Croissance faible et risques climatiques : la prévision à mi‑trimestre
La Banque de France anticipe une progression du produit intérieur brut de 0,2% pour le troisième trimestre, soit le même rythme que celui observé au trimestre précédent. Cette estimation, publiée mardi à mi‑trimestre, repose sur une enquête menée auprès de 8 500 chefs d'entreprise et met en évidence un moteur principal : le dynamisme des services marchands.
L'institution qui veille à la stabilité financière française souligne toutefois que cette prévision reste « sujette à une incertitude importante ». Les facteurs qui peuvent infléchir la trajectoire sont multiples et en partie exogènes : la poursuite de la sécheresse et de nouvelles vagues de chaleur, la situation géopolitique au Moyen‑Orient et le manque de données disponibles à mi‑août.
« sujette à une incertitude importante »
Des secteurs en dents de scie
L'enquête détaille des contrastes sectoriels : l'activité industrielle continue de progresser en juillet, mais à un rythme ralenti et en dessous des attentes des chefs d'entreprise. Certains segments ont connu des difficultés ponctuelles — l'habillement‑textile a souffert d'une faiblesse des ventes lors des soldes d'été, tandis que l'aéronautique a subi un recul temporaire de la production.

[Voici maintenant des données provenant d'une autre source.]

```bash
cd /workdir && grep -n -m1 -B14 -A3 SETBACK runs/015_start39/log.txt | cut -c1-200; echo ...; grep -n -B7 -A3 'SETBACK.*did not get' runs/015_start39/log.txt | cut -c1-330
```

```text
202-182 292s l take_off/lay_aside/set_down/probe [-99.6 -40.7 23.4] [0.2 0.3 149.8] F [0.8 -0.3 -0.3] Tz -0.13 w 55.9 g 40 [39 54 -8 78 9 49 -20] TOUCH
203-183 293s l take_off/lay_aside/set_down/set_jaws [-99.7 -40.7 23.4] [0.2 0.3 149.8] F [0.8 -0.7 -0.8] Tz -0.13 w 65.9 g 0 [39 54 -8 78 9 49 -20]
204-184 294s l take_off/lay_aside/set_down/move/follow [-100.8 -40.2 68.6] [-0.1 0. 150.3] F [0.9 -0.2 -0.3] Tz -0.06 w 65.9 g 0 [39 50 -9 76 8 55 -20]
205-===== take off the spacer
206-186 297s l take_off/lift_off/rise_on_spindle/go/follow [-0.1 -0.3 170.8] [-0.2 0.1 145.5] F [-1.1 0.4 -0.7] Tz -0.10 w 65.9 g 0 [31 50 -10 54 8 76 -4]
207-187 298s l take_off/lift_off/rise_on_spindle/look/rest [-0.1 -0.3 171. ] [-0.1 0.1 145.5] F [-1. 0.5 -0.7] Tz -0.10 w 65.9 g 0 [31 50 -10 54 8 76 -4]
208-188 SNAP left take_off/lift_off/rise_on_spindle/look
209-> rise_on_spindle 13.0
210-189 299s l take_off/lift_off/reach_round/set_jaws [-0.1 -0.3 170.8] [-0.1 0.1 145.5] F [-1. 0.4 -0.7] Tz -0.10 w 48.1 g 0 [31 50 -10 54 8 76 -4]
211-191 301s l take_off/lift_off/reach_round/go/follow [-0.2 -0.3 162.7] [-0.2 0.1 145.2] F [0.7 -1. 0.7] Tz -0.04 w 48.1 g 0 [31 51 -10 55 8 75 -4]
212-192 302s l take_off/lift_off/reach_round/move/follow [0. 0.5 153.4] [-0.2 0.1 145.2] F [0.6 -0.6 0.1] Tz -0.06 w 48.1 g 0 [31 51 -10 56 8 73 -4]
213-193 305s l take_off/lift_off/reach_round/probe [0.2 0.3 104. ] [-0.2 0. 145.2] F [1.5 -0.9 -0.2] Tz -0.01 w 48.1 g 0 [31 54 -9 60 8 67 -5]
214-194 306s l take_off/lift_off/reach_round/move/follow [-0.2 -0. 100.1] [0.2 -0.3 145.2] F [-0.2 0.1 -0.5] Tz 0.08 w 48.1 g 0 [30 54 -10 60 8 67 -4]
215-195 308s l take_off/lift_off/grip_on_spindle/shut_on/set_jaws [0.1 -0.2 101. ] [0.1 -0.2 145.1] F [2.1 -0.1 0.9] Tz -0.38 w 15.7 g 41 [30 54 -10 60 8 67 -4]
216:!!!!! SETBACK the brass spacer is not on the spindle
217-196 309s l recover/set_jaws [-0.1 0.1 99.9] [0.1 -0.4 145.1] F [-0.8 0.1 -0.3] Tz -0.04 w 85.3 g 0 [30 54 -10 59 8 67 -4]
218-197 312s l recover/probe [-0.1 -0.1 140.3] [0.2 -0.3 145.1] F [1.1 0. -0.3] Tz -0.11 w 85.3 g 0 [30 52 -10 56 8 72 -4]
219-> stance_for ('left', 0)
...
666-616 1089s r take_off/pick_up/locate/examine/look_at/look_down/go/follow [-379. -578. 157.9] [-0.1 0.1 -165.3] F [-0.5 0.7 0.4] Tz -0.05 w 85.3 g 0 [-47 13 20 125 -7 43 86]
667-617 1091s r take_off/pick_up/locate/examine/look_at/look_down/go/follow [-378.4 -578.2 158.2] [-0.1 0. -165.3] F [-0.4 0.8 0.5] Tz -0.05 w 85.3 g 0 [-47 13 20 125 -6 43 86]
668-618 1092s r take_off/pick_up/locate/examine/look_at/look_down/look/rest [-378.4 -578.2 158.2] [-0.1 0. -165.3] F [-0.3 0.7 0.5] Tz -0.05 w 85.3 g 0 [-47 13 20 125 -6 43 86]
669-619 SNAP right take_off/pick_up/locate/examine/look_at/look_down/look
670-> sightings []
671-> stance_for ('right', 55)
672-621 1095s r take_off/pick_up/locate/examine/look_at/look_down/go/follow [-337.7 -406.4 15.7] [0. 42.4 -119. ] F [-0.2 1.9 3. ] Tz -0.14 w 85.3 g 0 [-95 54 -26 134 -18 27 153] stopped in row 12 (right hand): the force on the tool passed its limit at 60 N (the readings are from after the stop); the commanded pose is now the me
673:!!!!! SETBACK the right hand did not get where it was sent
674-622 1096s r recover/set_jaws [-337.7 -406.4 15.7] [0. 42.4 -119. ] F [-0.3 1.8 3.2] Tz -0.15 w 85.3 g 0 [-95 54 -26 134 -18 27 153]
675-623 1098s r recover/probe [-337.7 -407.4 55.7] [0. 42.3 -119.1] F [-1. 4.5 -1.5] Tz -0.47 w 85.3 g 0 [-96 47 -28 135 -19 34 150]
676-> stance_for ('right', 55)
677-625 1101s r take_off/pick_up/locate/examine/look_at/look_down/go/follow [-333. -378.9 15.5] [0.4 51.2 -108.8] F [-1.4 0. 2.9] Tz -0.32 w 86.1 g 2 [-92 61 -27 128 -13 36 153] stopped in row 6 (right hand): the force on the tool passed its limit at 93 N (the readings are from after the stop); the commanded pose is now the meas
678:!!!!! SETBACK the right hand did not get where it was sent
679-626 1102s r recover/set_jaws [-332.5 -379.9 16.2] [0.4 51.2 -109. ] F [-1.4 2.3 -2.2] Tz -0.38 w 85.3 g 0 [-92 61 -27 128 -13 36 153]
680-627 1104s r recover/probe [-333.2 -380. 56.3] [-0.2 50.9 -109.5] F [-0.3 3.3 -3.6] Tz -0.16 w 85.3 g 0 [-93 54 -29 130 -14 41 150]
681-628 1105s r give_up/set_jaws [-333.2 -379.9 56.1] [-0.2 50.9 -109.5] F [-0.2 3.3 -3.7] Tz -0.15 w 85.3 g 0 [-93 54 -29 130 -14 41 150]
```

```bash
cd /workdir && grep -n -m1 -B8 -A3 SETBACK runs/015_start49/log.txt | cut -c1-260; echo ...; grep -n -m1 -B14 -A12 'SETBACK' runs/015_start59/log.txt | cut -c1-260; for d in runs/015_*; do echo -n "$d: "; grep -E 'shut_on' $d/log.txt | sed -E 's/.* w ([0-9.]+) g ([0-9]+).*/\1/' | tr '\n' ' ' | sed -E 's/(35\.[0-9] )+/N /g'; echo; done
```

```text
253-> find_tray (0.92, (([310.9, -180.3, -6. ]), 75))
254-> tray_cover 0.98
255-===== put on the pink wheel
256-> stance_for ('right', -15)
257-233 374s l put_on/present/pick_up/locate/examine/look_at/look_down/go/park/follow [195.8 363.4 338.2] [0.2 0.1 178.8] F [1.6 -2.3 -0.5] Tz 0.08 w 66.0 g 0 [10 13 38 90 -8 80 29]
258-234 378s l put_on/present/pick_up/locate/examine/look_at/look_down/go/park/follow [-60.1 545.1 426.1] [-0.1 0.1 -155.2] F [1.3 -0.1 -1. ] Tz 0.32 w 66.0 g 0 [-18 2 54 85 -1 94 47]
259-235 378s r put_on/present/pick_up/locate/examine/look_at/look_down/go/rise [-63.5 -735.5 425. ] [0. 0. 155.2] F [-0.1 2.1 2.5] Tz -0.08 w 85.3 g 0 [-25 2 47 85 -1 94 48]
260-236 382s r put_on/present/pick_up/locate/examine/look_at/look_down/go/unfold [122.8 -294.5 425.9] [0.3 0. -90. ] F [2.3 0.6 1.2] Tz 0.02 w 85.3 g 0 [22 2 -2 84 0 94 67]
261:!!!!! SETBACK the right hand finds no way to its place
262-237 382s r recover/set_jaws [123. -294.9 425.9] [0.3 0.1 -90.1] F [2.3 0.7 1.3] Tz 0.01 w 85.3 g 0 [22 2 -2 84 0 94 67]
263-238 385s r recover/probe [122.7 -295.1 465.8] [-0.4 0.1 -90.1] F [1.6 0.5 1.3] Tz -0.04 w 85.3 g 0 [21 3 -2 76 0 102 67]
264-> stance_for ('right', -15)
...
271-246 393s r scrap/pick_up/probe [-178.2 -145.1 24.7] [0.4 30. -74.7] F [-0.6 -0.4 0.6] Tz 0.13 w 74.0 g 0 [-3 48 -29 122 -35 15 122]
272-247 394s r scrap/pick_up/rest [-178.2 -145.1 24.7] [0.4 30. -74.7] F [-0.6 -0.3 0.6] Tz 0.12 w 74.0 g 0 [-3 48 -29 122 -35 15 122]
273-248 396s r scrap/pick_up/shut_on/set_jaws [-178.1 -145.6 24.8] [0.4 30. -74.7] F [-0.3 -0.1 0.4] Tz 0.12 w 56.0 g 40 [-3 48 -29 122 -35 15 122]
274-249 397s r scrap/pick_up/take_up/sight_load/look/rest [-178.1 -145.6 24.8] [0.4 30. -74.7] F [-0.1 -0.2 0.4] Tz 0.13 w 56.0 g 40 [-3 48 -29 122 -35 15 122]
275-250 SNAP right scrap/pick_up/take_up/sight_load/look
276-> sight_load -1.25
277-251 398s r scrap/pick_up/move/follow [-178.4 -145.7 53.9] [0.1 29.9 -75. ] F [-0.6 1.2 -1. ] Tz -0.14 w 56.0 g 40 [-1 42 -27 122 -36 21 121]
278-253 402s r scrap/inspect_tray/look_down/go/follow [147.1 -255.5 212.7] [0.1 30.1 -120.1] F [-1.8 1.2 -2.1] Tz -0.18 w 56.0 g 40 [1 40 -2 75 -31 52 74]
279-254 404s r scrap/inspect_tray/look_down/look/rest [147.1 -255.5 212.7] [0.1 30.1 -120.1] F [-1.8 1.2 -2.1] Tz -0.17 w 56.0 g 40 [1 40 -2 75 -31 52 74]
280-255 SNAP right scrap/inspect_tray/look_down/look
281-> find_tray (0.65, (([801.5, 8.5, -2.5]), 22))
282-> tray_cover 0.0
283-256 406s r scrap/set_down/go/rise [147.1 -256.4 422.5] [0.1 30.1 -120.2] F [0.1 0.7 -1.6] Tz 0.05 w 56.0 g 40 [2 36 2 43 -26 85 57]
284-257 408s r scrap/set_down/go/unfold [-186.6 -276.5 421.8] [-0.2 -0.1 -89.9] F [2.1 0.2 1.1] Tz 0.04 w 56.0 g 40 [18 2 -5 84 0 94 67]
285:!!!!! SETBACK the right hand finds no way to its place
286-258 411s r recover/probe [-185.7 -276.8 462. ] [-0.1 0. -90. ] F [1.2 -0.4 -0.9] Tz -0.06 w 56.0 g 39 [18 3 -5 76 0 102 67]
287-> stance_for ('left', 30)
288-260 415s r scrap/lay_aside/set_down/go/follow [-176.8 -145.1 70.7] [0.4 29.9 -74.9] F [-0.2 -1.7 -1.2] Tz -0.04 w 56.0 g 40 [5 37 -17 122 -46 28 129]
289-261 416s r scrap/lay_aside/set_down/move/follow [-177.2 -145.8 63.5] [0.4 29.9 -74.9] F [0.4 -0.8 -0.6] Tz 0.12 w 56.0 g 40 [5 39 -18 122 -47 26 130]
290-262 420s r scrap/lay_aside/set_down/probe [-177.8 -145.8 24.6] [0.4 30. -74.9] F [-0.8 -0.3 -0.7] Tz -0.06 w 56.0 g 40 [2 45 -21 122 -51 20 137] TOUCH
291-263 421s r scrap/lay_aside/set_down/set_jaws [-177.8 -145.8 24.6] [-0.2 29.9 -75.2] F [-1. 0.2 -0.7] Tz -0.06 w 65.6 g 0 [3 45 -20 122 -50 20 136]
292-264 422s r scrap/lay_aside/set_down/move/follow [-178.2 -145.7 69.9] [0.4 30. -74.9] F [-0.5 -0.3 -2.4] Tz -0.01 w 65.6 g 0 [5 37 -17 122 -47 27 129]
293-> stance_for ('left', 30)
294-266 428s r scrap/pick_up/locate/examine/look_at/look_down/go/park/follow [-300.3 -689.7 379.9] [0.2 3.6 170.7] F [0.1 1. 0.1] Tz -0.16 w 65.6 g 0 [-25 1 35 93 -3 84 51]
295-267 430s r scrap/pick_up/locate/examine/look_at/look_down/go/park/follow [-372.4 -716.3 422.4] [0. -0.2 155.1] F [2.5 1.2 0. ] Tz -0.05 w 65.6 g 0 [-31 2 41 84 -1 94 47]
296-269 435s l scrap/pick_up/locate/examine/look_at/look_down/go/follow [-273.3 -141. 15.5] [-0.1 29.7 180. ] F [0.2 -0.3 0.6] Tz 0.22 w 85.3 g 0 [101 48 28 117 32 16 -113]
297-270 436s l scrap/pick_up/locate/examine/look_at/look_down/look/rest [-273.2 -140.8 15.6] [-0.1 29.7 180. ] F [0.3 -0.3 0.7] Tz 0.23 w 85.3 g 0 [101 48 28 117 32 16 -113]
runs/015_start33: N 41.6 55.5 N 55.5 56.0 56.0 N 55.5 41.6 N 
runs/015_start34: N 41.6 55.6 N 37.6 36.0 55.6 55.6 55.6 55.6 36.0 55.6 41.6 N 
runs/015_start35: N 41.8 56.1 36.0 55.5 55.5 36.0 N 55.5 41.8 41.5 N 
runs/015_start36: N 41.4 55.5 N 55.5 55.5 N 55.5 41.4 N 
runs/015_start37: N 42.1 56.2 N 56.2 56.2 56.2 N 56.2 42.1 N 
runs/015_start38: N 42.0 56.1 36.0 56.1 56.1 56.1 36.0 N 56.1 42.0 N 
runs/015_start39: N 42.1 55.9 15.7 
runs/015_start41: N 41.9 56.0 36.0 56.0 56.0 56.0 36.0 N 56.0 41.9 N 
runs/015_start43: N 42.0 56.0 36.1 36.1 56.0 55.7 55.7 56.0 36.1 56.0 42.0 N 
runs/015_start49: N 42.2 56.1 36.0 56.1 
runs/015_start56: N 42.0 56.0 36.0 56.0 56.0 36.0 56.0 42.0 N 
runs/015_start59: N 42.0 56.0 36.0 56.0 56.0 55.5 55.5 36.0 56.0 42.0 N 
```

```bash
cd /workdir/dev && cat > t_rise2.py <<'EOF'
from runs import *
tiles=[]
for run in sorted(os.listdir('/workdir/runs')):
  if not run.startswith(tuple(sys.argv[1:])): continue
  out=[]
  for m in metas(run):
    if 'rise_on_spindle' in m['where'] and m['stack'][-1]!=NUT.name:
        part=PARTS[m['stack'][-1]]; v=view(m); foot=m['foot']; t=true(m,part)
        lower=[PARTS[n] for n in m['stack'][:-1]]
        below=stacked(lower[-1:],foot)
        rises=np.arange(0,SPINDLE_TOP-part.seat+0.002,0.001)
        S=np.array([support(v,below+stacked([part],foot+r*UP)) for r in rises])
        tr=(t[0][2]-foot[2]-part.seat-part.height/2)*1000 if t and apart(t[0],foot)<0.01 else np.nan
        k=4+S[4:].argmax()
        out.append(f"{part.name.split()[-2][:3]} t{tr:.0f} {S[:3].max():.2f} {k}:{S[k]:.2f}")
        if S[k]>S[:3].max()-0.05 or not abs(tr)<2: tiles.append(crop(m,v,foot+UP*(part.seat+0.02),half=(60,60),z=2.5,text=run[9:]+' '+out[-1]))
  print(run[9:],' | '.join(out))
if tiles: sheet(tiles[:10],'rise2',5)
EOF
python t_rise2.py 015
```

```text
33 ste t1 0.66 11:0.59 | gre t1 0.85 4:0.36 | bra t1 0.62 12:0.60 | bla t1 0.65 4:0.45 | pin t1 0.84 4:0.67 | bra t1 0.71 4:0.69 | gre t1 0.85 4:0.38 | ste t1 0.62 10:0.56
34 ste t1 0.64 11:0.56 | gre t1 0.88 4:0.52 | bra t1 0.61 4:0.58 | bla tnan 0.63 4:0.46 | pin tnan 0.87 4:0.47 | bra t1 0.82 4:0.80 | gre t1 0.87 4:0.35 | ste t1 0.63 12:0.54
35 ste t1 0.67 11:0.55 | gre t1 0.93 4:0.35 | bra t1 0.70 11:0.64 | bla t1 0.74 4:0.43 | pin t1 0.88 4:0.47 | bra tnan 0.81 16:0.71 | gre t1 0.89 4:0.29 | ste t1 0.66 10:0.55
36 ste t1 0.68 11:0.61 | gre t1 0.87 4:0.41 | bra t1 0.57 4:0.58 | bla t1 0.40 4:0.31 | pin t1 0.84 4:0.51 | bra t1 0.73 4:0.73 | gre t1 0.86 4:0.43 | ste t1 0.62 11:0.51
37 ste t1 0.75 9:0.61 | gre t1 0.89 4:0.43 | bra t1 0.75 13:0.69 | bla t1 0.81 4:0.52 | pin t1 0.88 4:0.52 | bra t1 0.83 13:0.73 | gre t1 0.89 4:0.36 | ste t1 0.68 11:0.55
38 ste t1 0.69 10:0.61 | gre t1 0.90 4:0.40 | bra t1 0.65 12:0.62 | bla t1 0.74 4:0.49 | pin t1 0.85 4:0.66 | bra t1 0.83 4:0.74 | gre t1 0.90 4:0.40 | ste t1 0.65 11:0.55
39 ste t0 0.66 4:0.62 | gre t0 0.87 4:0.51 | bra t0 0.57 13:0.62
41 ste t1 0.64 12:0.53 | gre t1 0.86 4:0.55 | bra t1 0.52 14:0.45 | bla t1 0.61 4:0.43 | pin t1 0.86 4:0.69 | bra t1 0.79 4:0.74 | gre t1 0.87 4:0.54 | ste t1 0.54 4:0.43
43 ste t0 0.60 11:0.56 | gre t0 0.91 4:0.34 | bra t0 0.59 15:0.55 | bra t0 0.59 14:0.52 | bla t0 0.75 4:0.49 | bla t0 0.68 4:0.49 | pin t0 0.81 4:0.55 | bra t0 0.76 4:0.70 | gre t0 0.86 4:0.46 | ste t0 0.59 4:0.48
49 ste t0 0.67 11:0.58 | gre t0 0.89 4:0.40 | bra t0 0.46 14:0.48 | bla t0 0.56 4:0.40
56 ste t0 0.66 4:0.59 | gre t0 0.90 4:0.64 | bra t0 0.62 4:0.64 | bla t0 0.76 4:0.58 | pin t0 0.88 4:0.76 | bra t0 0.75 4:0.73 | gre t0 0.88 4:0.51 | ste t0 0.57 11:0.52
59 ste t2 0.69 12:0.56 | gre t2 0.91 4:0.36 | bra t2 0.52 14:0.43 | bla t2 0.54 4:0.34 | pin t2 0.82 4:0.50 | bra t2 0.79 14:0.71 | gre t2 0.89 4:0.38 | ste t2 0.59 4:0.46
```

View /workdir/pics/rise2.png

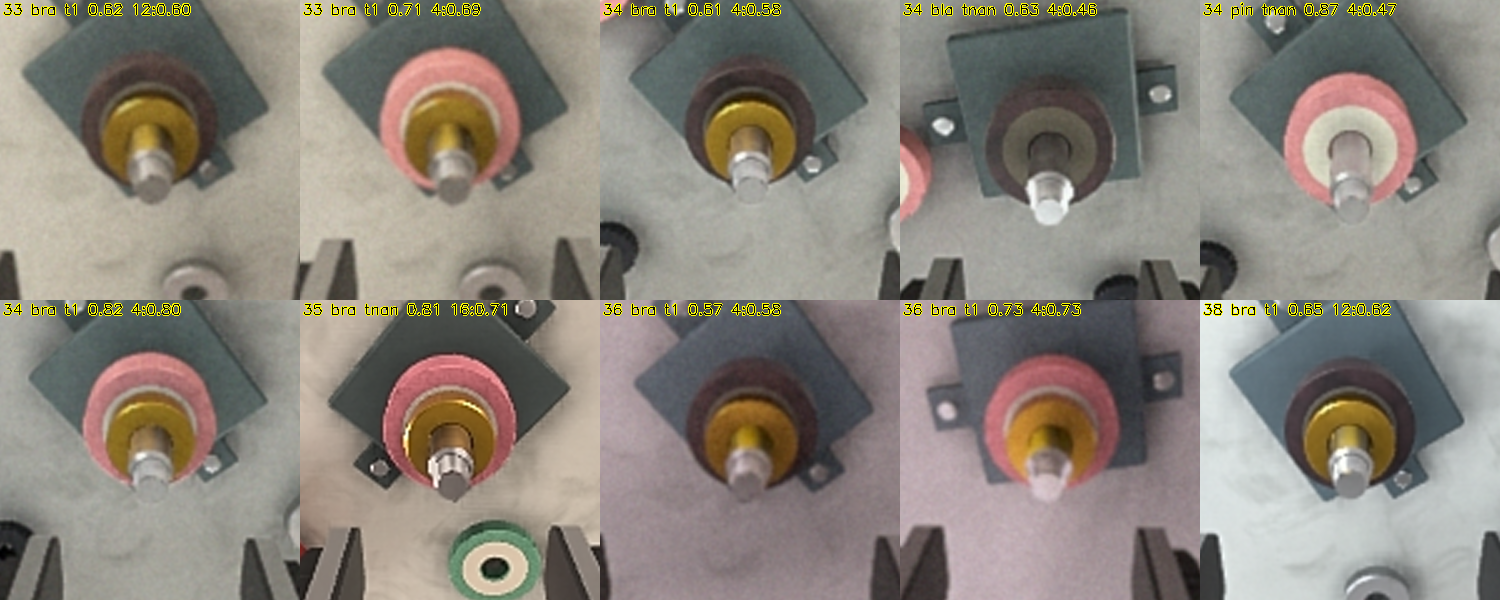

En revanche, la production industrielle a bénéficié d'investissements ciblés, notamment dans les technologies, l'énergie et la défense. Les équipements électriques profitent du développement des data centers et de l'électrification des infrastructures, deux moteurs d'investissements qui contribuent à soutenir l'activité industrielle.
- Services marchands : principal soutien de la croissance estimée.
- Industrie : progression limitée, mais portée par des investissements technologiques et énergétiques.
- Consommation : arbitrages en faveur d'autres dépenses ; restauration et loisirs pénalisés par la chaleur.
Climat et ressources en eau : un risque qui pèse
La Banque de France attire l'attention sur les effets potentiels de nouvelles vagues de chaleur. La sécheresse s'aggrave et, début août, deux tiers des nappes phréatiques présentaient des niveaux inférieurs aux normales saisonnières. Ces tensions sur les ressources hydriques peuvent affecter la production agricole, freiner certains chantiers et peser sur la demande dans des secteurs déjà fragilisés par la chaleur (restauration, loisirs, bâtiment).
Comparaison avec l'Insee et enjeux pour la période à venir
La prévision de la Banque de France est légèrement plus optimiste que l'estimation la plus récente de l'Insee, qui tablait en juin sur 0,1% de croissance au troisième trimestre. Cette divergence reste modeste mais reflète l'incertitude ambiante : des chocs climatiques ou géopolitiques pourraient réduire la dynamique, tandis qu'une amélioration des indicateurs d'activité ou une demande touristique soutenue pourrait la conforter.
| Indicateur | Valeur |
|---|---|
| Prévision Banque de France (T3) | +0,2% |
| Prévision Insee (T3) | +0,1% |
| Entreprises interrogées | 8 500 |
| Nappes phréatiques sous normales | ~2/3 |
Conséquences concrètes pour les ménages et les entreprises
Pour les ménages, une croissance à ce niveau signifie une trajectoire d'activité faible : créations d'emplois modérées, pouvoir d'achat sous pression si l'inflation reste élevée, et une sensibilité accrue aux aléas climatiques. Pour les entreprises, l'enjeu est double : maintenir les investissements — en particulier dans la transition énergétique et la numérisation — tout en gérant des risques opérationnels liés à la chaleur et aux tensions d'approvisionnement.
Au final, la Banque de France livre une lecture prudente : l'économie française continue de croître, mais le chemin reste étroit et jalonné d'incertitudes. La marge entre une croissance molle et le risque de stagnation dépendra autant des conditions climatiques et géopolitiques que de la capacité des entreprises à transformer les investissements en gains de productivité durables.